We must not, however, forbear to mention some slight defects, which we would wish much to see supplied, whenever it comes to another edition. In addition to the general index, there should be a separate index to each volume. In the first volume, only some of the families of minerals are enumerated, and for no other reason than that the Table might all be contained in one page. Another defect in the same part of the work is, that little is said of what are called compound rocks, or even of the different soils; and nothing at all of what every one has often occasion to hear mentioned, we mean the manner in which the earth is supposed to have been formed. Now we think that it would be interesting, and at the same time easy, to give a short account of these rocks, and, above all, of the different kinds of soils, and also to give some idea of what is meant by the theories of the earth.

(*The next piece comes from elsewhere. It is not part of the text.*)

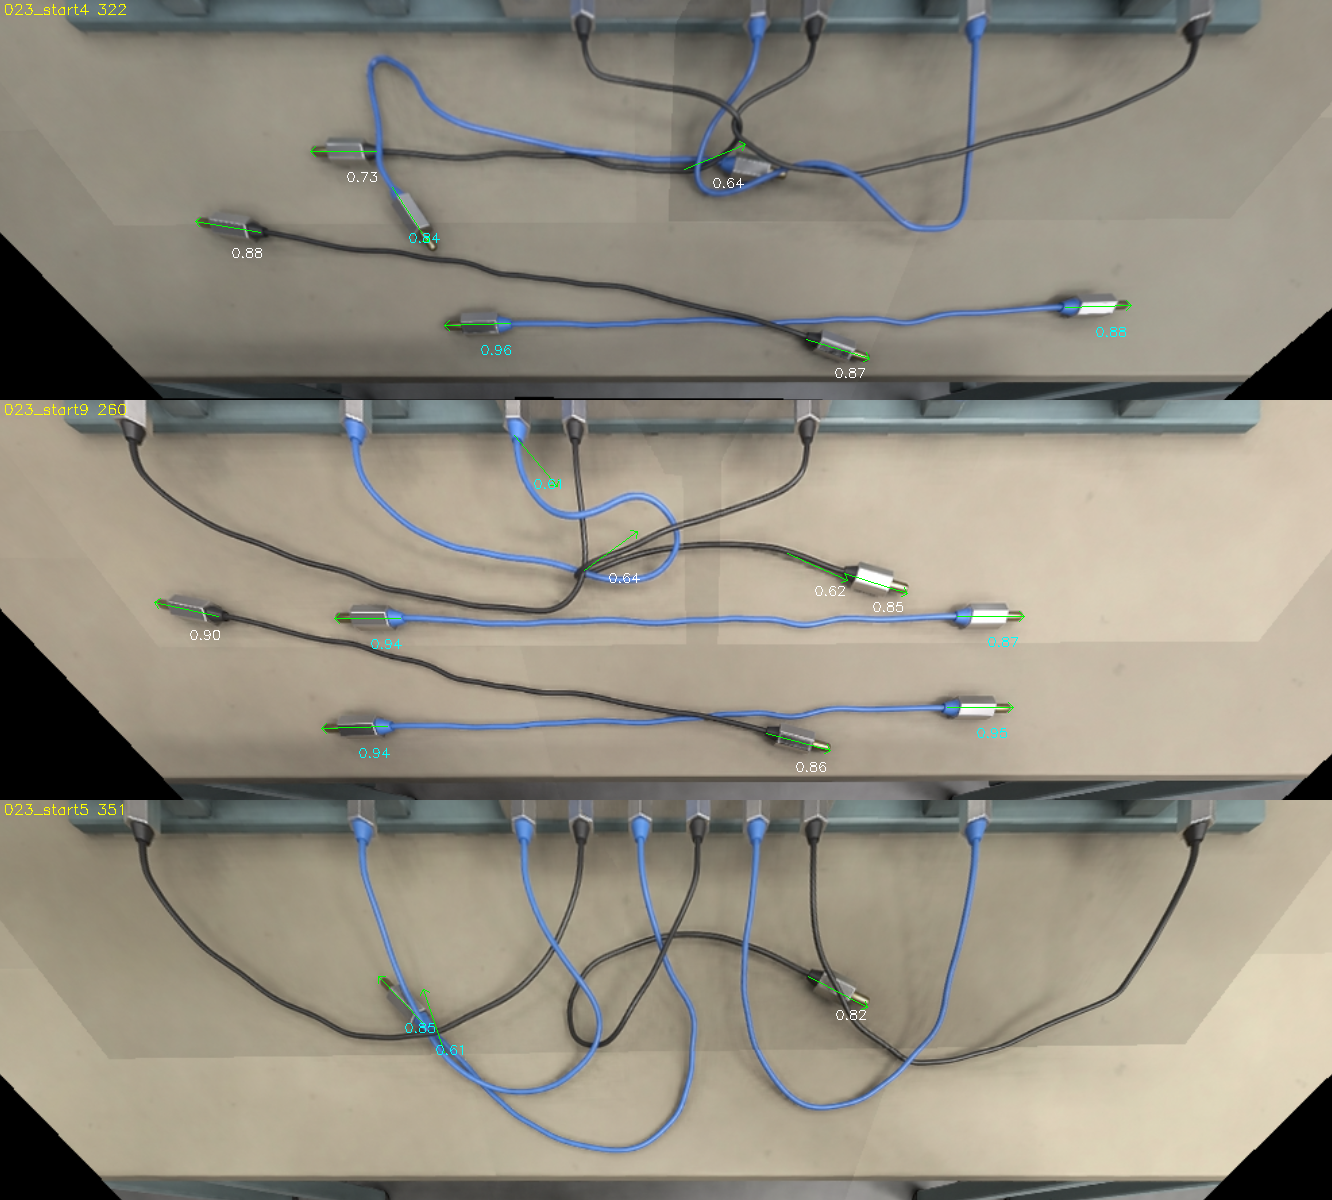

Another subject which we should have expected to see noticed, is fossil remains. In this there is much to interest and amuse; and it certainly falls within the author's plan. All these things would add little to the size, while they would greatly increase the value of the publication. It is proper also to remark, that the author might have taken more frequent occasion than he has done to impress on the minds of his readers the appearances of wisdom and goodness which are so often to be met with in the works of nature. In books intended for the use of the young, this is a duty that ought never to be omitted; and the performance of it constitutes one great excellence in the writings of Bigland and Mavor. Of the style and manner we cannot give a better idea, than by making an extract almost at random, which may be considered a fair specimen of what the book contains.
"The common pear is a well-known garden fruit, derived from an English stock, the wild pear tree (Pyrus communis), which grows in hedges and thickets in Somersetshire and Sussex. It would be an endless task to describe the different known varieties of the cultivated pear. Some of these are very large, and others extremely small: some have a rich and luscious flavour, and others, as the iron pear, are so hard and disagreeable to the taste, as to be absolutely unfit to eat. Pears are chiefly used in desserts; and one or two of the kinds are stewed with sugar, baked, or preserved in syrup.
"The fermented juice of pears is called perry, and is prepared nearly in the same manner as that of apples is for cider. The greatest quantities of perry are made in Worcestershire and Herefordshire. The Squash, the Oldfield, and the Barland perry are esteemed the best. Many of the dealers in champaigne wine are said to use perry to a great extent in the adulteration of it: and indeed, real good perry is little inferior in flavour or quality to champaigne.
"Of the wood of the pear tree, which is light, smooth, compact, and of a yellowish colour, carpenters' and joiners' tools are usually made, as well as the common kinds of flat rulers, and measuring scales. It is also used for picture frames that are to be stained black. The leaves impart a yellow dye, and are sometimes employed to communicate a green colour to blue cloth."